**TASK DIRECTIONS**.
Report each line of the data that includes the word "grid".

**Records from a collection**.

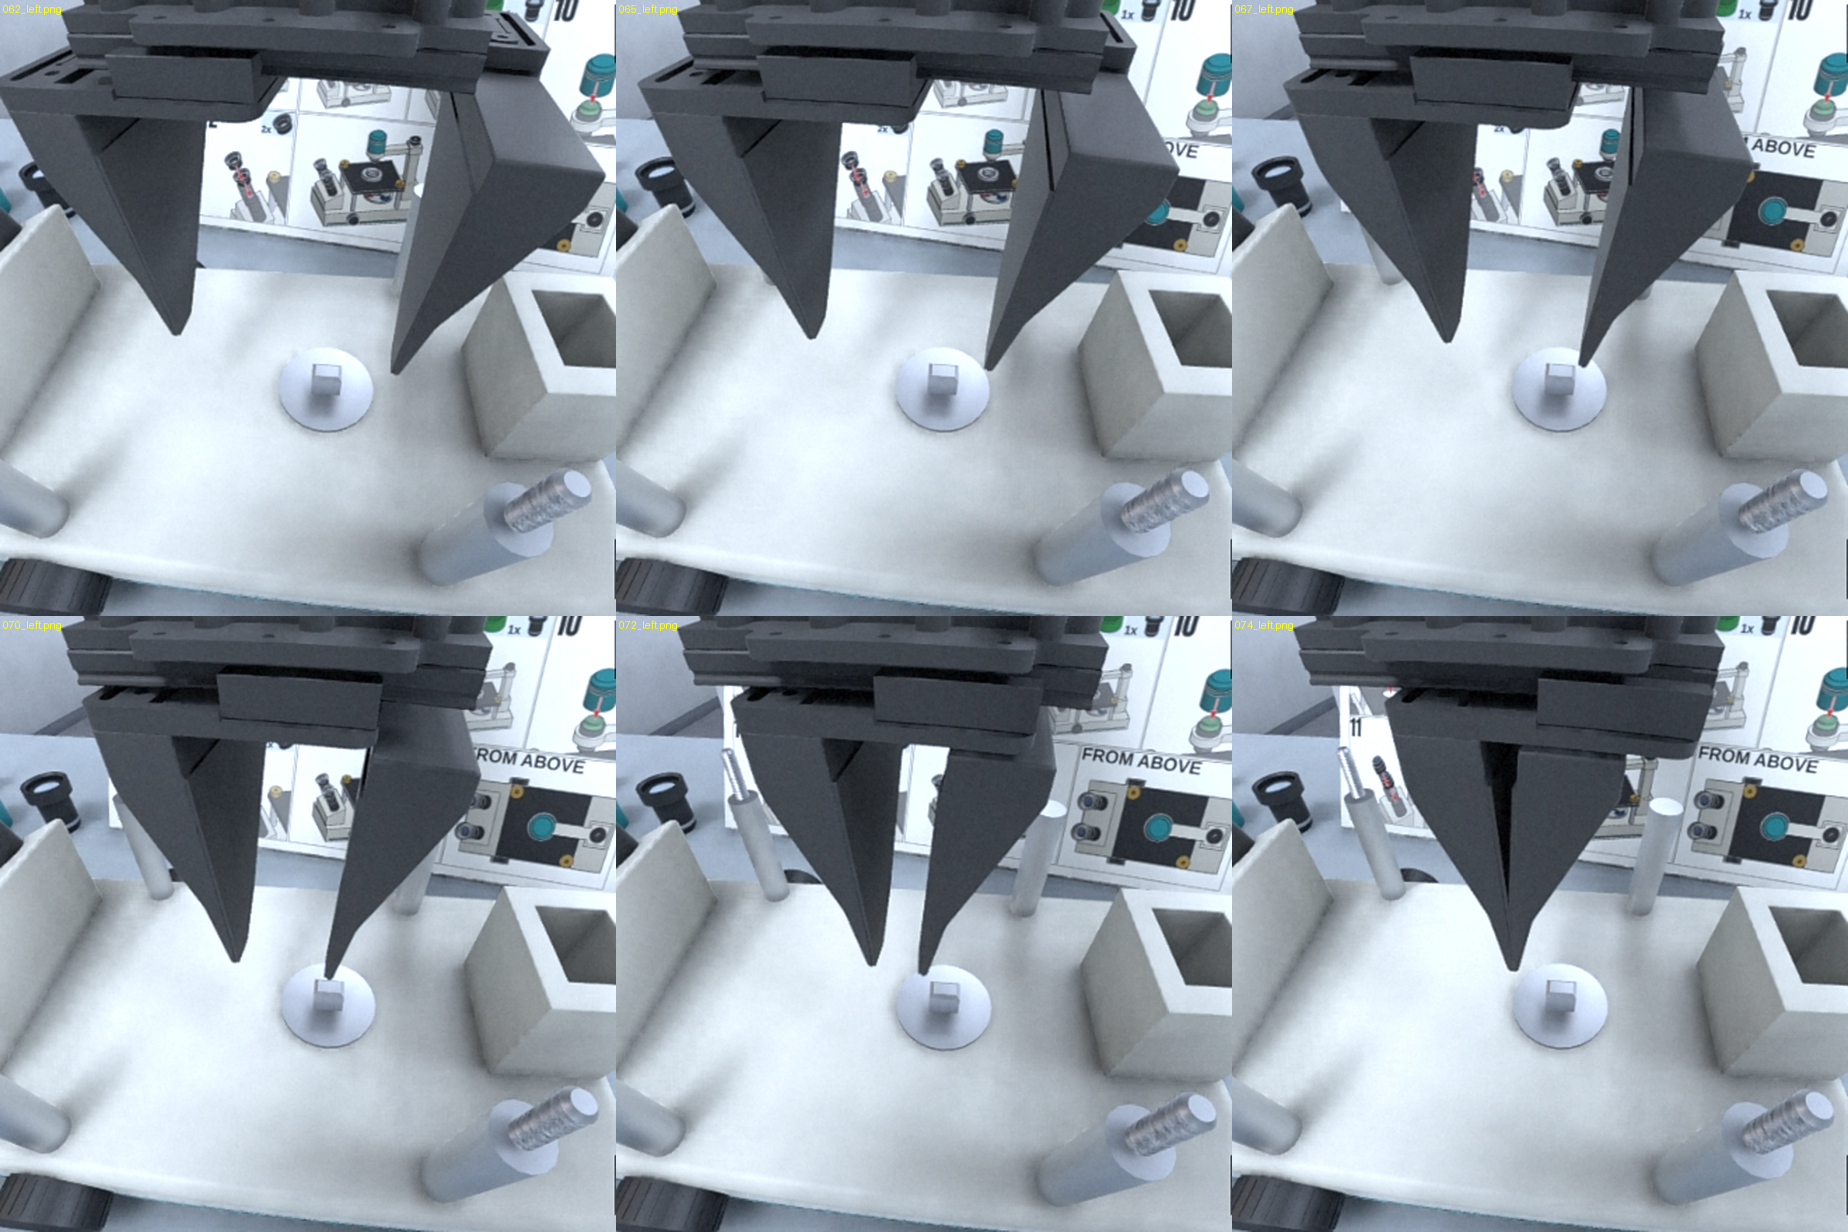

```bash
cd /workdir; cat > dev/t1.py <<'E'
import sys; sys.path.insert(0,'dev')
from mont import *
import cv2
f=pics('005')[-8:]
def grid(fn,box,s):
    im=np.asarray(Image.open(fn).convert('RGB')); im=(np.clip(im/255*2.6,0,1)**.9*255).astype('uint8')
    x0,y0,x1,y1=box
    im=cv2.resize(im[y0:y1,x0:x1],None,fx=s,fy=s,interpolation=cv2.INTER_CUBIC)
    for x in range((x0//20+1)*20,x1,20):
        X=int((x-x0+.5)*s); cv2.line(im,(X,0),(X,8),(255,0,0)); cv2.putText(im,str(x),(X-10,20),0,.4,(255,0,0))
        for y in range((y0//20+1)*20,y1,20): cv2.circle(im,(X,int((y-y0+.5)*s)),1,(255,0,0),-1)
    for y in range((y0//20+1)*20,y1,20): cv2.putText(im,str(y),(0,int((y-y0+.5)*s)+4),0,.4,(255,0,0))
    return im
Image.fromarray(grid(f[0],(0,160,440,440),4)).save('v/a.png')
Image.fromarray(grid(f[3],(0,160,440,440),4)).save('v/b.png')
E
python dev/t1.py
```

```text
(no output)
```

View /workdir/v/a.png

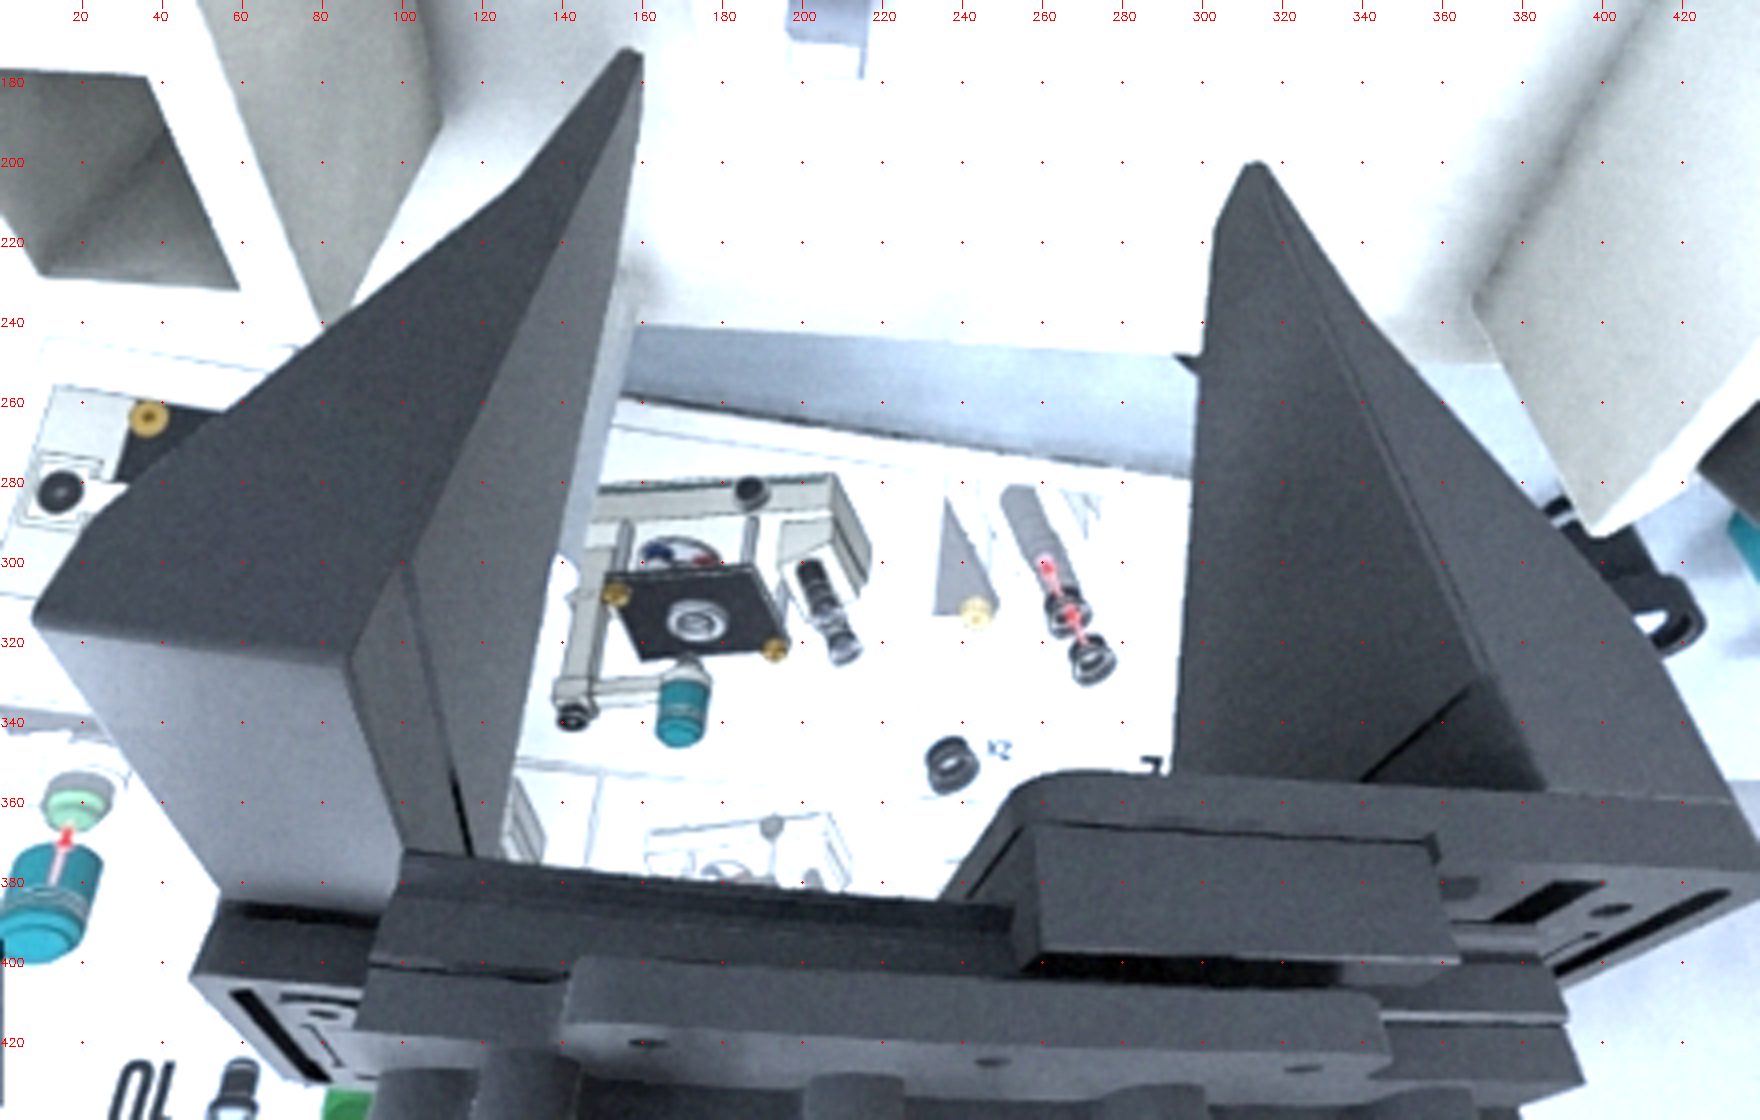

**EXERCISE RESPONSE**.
def grid(fn,box,s):
Image.fromarray(grid(f[0],(0,160,440,440),4)).save('v/a.png')
Image.fromarray(grid(f[3],(0,160,440,440),4)).save('v/b.png')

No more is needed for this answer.